Abbas also then made close contact with right wing, the right wing Likud Party under Netanyahu during 2020. And the idea was that Ra'am would support Netanyahu in his new coalition. However, Netanyahu didn't manage to establish a coalition, and in June 2021, the Southern branch surprisingly joined the new Bennett Lapid Coalition. This is only the second time in history that an Arab party is in any government or coalition in Israel. Oh, but without ministerial positions.
And Abbas said he refused that because he thought it would be too embarrassing to walk around with which you would have to have a future minister. So Israeli security before and behind you all the time. He said it wouldn't do him any good. Now, why did Abbas choose to take the Southern branch's political party into the Israeli coalition?
He argues that it is in order to get more for his constituency, and he was promised many millions earmarked for development of Arab communities inside Israel and also was promised the recognition of free Bedouin unrecognised villages in the Negev Naka, which would provide these villages with basic infrastructure that since 1948 they have not had, such as water, sewage, electricity, roads, schools and health clinic.
According to Abbas, the reasons for his position is that now, as part of actual coalition, the Palestinian citizens have political influence and the southern branch is the new sort of kingmaker in Israeli politics, not just an ignored oppositional party.
He argued that he can use this position to secure funding for this constituency and to prove actual situation of Palestinian citizens, particularly as it comes to planning housing, fight violence, organised and organised crime in the community in addition to the previously mentioned issues. These decisions and Abbas's Abbas as the leader of the Islamist party, has caused a lot of controversy.
This has been exacerbated by his comment that Israel is a Jewish state legally and demographically, which has been a comment widely criticised by Palestinian citizens across the political and religious spectrum.
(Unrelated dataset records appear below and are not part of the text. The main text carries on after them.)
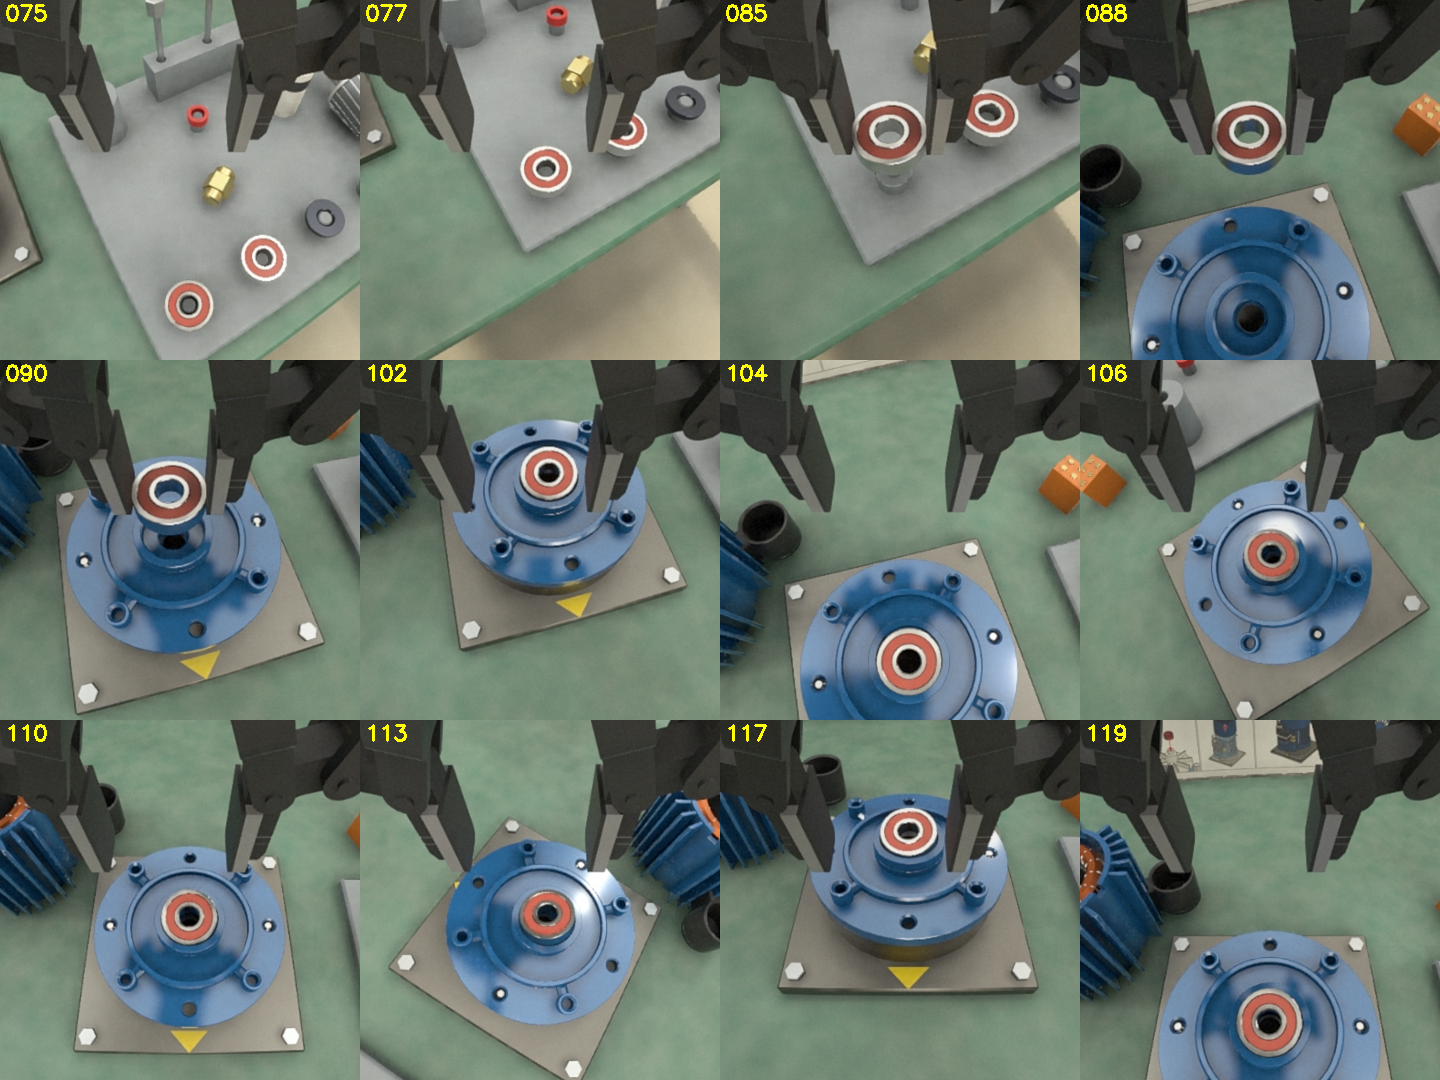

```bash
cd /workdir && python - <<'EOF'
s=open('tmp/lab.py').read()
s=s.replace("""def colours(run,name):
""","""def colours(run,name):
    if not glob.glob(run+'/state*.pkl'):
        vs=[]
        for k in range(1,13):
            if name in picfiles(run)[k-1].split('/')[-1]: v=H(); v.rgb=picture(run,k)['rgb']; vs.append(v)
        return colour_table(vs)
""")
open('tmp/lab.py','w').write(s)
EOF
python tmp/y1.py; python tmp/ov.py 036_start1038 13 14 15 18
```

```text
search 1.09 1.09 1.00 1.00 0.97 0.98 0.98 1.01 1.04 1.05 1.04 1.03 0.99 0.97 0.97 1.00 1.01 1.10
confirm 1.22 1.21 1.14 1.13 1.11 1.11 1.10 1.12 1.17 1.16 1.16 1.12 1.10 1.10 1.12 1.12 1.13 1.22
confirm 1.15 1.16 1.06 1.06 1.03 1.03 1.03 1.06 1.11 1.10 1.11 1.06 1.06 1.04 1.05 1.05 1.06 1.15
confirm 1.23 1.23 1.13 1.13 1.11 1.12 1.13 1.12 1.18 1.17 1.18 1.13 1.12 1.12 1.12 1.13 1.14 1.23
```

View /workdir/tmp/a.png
And also it was controversial that this spring he decided to stay in the coalition despite the fighting on the Hatami Sharif Temple Mount compound at the moment. Of course, Israel is now heading to its fifth election in two years and we are not sure.
But Abbas and the party this might be able to get above the threshold and get three or five maybe members of Knesset. It remains to be seen in the informal conversations I've had with Palestinian citizens. Now, recently, I get a I get an idea that a lot of people who wouldn't necessarily boycott elections will boycott elections because they're unimpressed with all of their representatives. And they want to give them a proper hint that, you know, we are not happy and you don't deserve our votes.
Yet Abbas seems to have and keep the support of his own southern branch of the Islamic movement by amongst the voters, as well as the Shura Council, which is the sort of legislative council of the southern branches of political and organisational structure.
So in conclusion, my publication comes at a time with the southern branch of the Islamic movement is at the heart of the current political development and public debate in Israel, where the Northern Bronze features when its leaders are imprisoned or let out of prison or something, says something controversial. But both branches are in the news, so they're kind of in the news for the opposite reasons.
You can say in a way that integrationist and isolationist and as such, I hope and think my book is quite timely and that you will have time to engage with it. Thank you.